Интриги, манипуляции… да, конечно, можно повлиять на сделанный выбор. Это так просто: всего лишь показать человеку факты под нужным углом. Заставить задуматься на определенные темы. Но… я все равно уверен, что в итоге решения каждый принимает сам. Опытный мастер интриги строит партию, исходя из характеров задействованных в игре фигур. А значит, и пешка влияет на гроссмейстера.
— Что ж, я постараюсь. Люблю удивлять. Но ты не ответил на другой мой вопрос. Зачем я здесь? Чего ты от меня хочешь?
— Лекарство, Антон. Помнишь? Даже не веря, люди продолжают искать лекарство. Ну и… — Завулон вдруг встал, в два шага обогнул разделяющий нас столик и встал прямо надо мной, заставляя запрокинуть голову, чтобы видеть выражение его лица. В его глазах плескались смешинки и что-то еще такое, неуловимое, от чего у меня в груди разлилось странно-приятное тепло. — Мне казалось, я достаточно прямо дал тебе понять: ты мне нравишься. Ты красивый и интересный. А главное: я легко могу представить тебя не только в своей постели, но и в своем доме.
— Ого, — я несколько смутился от его очередной откровенности. — А я все гадал, как ты выбираешь очередных… — я чуть не сказал «жертв», но в последний момент заменил слово на «кандидатов».

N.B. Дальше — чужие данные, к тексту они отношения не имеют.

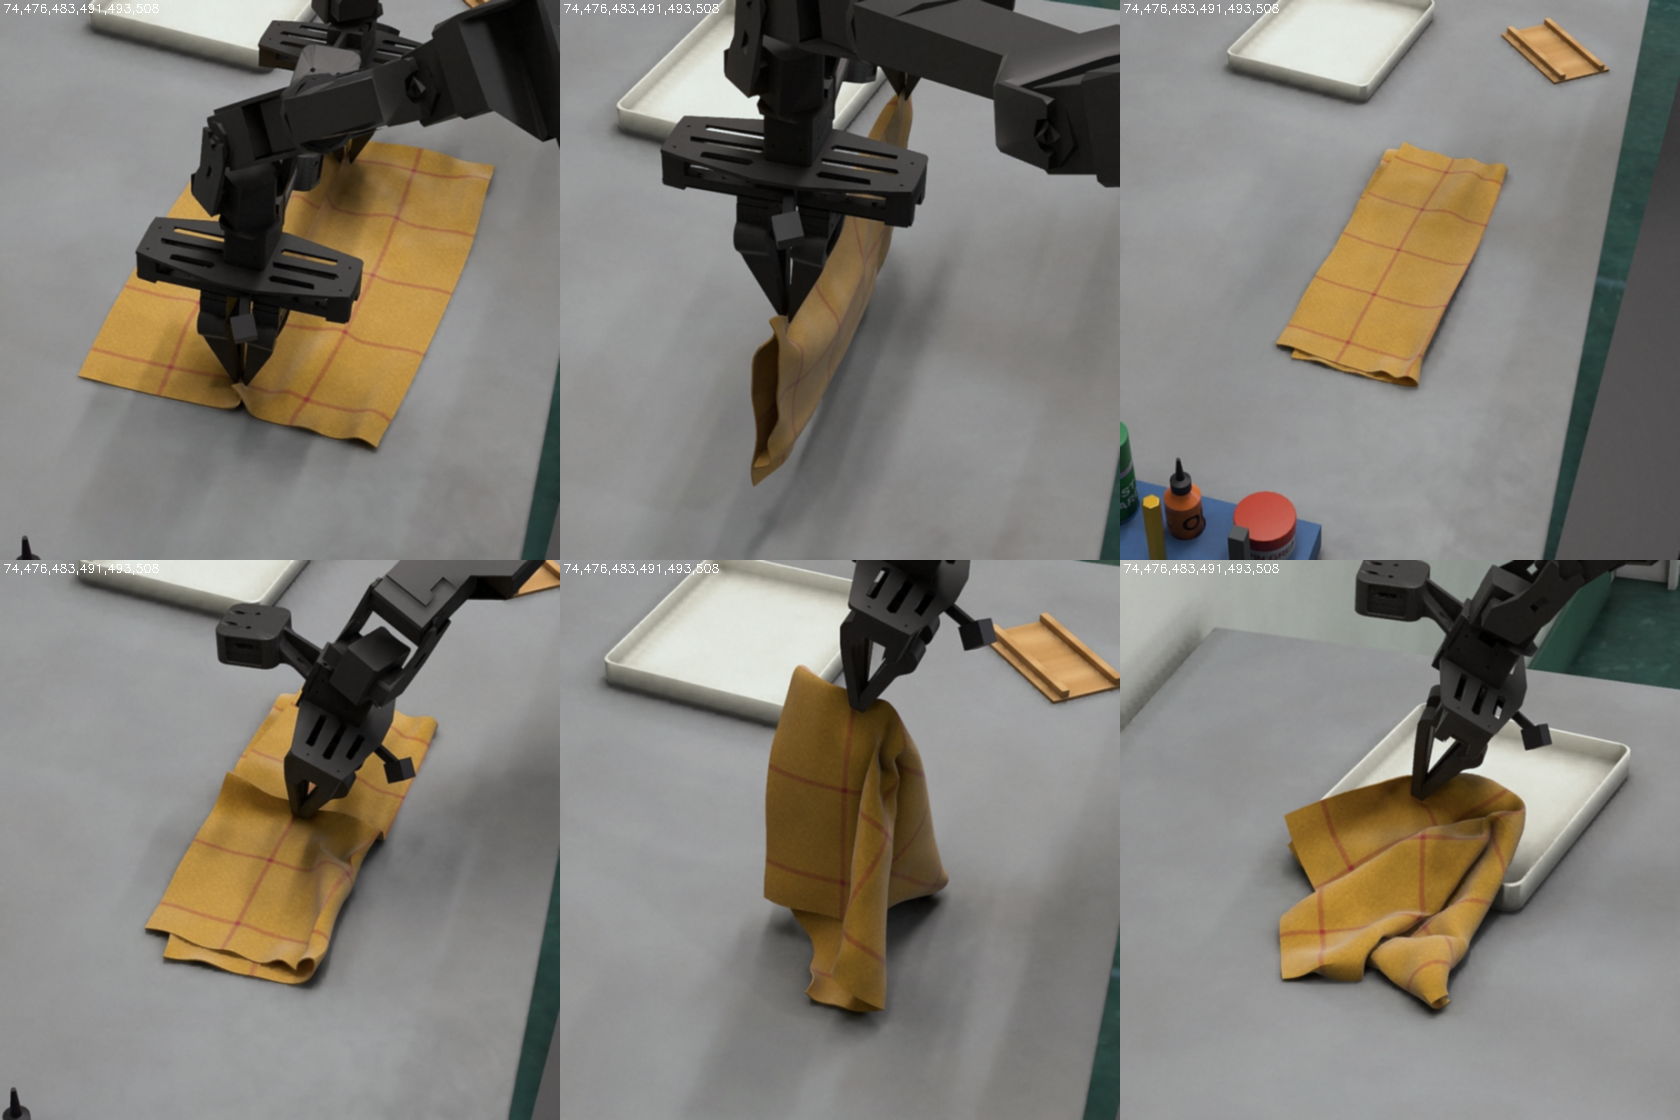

— Я столько живу, что давно уже могу позволить себе ориентироваться на личную симпатию, — Завулон многообещающе улыбнулся, медленно поднял руку, словно бы давая мне возможность уйти от прикосновения, и дотронулся до моего лица. Легонечко, подушечками пальцев провел по щеке, скользнул на шею, обвел кадык и вновь вернулся наверх, к губам. Очертил рот, надавил на губы, мягко, но настойчиво заставляя приоткрыть их.